Armorik 2014 157.1 SMWS

Despite the burgeoning French whisky scene and the significant strides made by the Scotch Malt Whisky Society in diversifying beyond the confines of ‘Scotch’ whisky, it wasn’t until 2023 that they ventured into bottling a French whisky. This trend isn’t unique to SMWS; a cursory glance at Whiskybase reveals a scant number of independent bottlers featuring products from Warenghem Distillery. This underrepresentation is regrettable, given my experience with over 40 whiskies tried from Warenghem, many of which were very good, and sometimes just properly exquisite though sadly elusive. Turning to SMWS and their foray into French whisky, it’s notable that their debut choice was Warenghem, renowned for their Armorik single malt. Let’s delve into the Armorik 2014 157.1 SMWS, marking a significant milestone as the first French whisky featured by the Scotch Malt Whisky Society.

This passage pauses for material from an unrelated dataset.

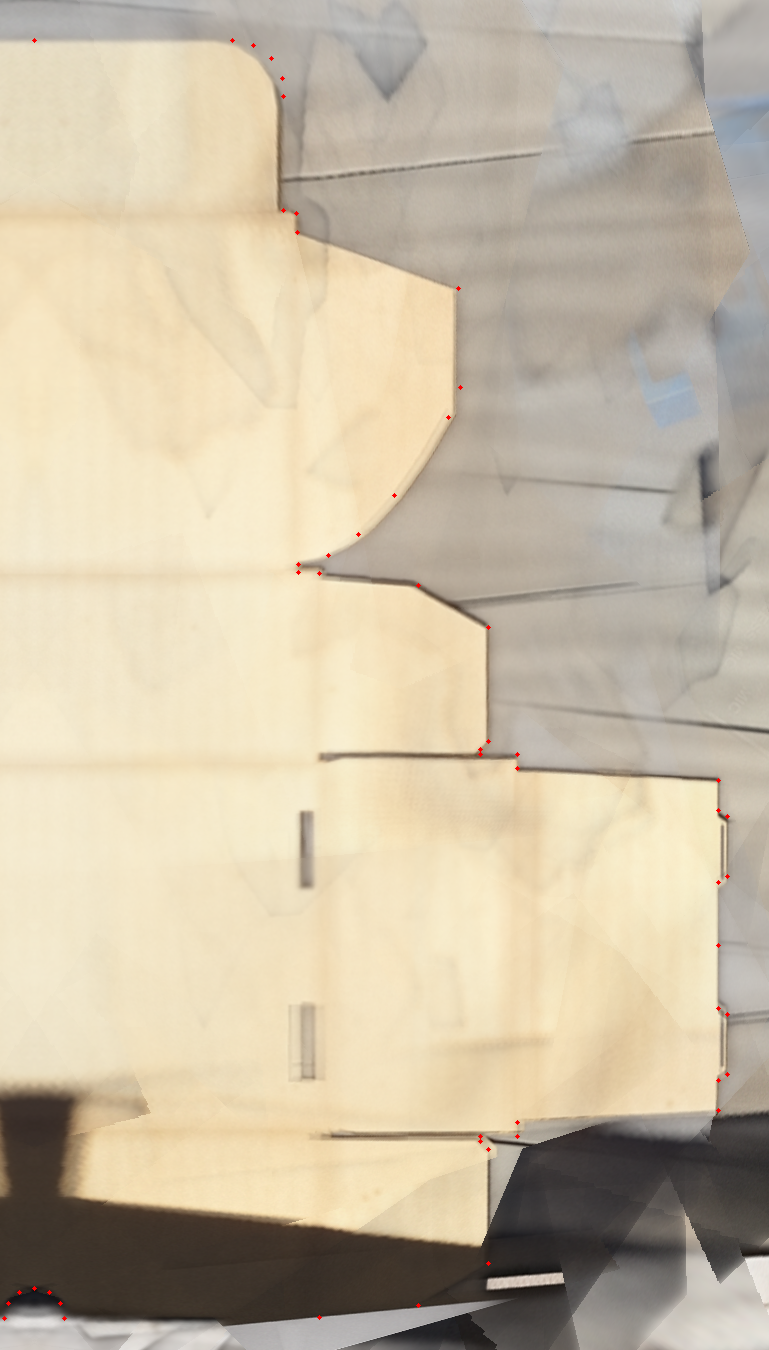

Armorik 2014 157.1 SWMS Review

Distilled at Warenghem Distillery on August 31, 2014, this Armorik underwent an eight-year maturation period in a first-fill ex-oloroso sherry butt before being bottled by the Scotch Malt Whisky Society last year. From this cask, 622 bottles of the Armorik 2014, numbered 157.1 and christened ‘Toasty, Roasty and Oaky’ by the creatively inclined SMWS, were produced. This particular release was featured in the November 2023 outturn, priced at €122/£95, and remains available for purchase on both the EU and UK SMWS websites.

Armorik 2014 157.1 SMWS

Colour:

Polished mahogany

Nose:

Neat: The aroma presents notes of tarte tatin subtly infused with cinnamon, accompanied by slices of candied ginger and hints of IPA beer. Wood spices intermingle with the scent of pomelo and melon paired with cured ham. Dried fruits such as prunes, dried apricots, and figs bring a sweet and fruity layer.

With water: The addition of water brings forth nuances of peach-flavoured yogurt and a delicate hint of strawberry soup. Undertones of grist and draff emerge alongside the faint scent of a dusty leather armchair.

Palate:

Neat: The palate initially presents a spicy kick, accompanied by a dense and oily mouthfeel. Abundant spices, hints of wood, and a touch of prickly candy dominate the forefront, followed by subtle notes reminiscent of slightly burnt French toast, clove, nutmeg, and the essence of a cigar box filled with dried tobacco leaves.

With water: Dilution causes a slight delay in the emergence of spice upon each sip. Otherwise, the flavour profile remains largely unchanged, with perhaps a light increase in sweetness discernible.

Finish:

The finish leaves a lasting impression of lingering spices and wood, complemented by notes of espresso, cocoa powder, and a subtle hint of black pepper.

Comments:

Categorised by the SMWS as ‘Deep, rich, and dried fruits’, I initially thought upon trying it for the first time that it would fit better in the spicy and dry or spicy and sweet categories. However, this thought came during the launch event of this bottling at Warenghem Distillery, after indulging in a few official drams. I had already placed an order before tasting it, driven by the anticipation of experiencing the first French whisky bottled by the SMWS, especially from a distillery I hold in high regard (though I must acknowledge my own potential bias!). Now, having sampled it at home, under my usual conditions, with my preferred glassware, it’s evident that the SMWS categorisation is spot on. This whisky is undeniably very good, prompting thoughts of acquiring a second bottle – not because I anticipate depleting the first one swiftly, but rather for its symbolic significance. It’s a shame that it’s priced a tad higher than I’d prefer; ideally, it would have been priced around €100–110 in Europe.

Rating: 7.5/10


Photos: all me for once!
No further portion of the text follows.